Ukrainian Armed Forces/Handout via REUTERS

What We’re Watching: Ukraine retakes Kharkiv, Sweden turns right

Ukraine makes big gains, Putin gets rare pushback

As the war reached its 200-day mark Sunday, the Ukrainian military made its most significant gains against Russia since the invasion began. President Volodymyr Zelensky said more than 1,000 km of territory had been liberated and promised that the ultimate goal is “de-occupation.” The loss of Izyum and dozens of other Kharkiv towns and villages that had been under Russian occupation was met by Moscow with a flurry of air strikes to knock out power and water in the region.
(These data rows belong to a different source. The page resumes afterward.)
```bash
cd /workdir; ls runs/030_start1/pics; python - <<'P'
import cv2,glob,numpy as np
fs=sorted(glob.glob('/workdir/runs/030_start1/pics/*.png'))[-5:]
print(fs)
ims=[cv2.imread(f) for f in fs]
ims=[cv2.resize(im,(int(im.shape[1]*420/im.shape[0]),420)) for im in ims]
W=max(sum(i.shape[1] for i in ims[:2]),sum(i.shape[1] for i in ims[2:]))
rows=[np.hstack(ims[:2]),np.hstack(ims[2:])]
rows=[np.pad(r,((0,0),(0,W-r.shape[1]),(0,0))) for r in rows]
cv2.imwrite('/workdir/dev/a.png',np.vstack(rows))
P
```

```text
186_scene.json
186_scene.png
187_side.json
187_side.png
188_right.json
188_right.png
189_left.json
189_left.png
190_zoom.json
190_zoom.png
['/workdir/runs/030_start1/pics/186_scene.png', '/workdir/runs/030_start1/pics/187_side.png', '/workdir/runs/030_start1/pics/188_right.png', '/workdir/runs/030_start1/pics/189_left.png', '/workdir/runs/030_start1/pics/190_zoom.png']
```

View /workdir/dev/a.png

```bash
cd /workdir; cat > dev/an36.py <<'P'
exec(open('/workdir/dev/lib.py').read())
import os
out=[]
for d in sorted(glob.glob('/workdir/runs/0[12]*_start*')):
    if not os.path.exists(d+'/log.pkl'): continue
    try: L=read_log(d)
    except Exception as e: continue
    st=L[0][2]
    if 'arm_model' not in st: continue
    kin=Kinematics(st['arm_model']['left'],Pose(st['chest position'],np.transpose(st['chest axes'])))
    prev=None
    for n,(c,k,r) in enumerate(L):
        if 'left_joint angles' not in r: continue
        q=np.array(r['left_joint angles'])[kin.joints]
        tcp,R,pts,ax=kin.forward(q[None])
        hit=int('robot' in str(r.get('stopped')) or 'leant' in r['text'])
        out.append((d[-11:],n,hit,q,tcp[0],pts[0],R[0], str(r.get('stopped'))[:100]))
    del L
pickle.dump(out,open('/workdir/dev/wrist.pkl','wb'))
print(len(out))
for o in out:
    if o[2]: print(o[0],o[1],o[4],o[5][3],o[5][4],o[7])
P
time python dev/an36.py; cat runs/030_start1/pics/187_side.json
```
Russia notably admitted on Sunday that it had lost much of the northern Kharkiv region. Meanwhile, Vladimir Putin came under fire from pro-war conservatives and allies like Chechnyan leader Ramzan Kadyrov, who publicly admitted that the “special military operation” was not going to plan. Also, local officials in Putin’s hometown of St. Petersburg petitioned the Duma (parliament) to oust the president for committing alleged treason (they’ve been dealt with swiftly). Finally, there has been some relief at the Zaporizhzhia nuclear power plant in southern Ukraine: after losing all power and the ability to cool its last functioning reactor, the facility was finally reconnected to a backup power line on Sunday.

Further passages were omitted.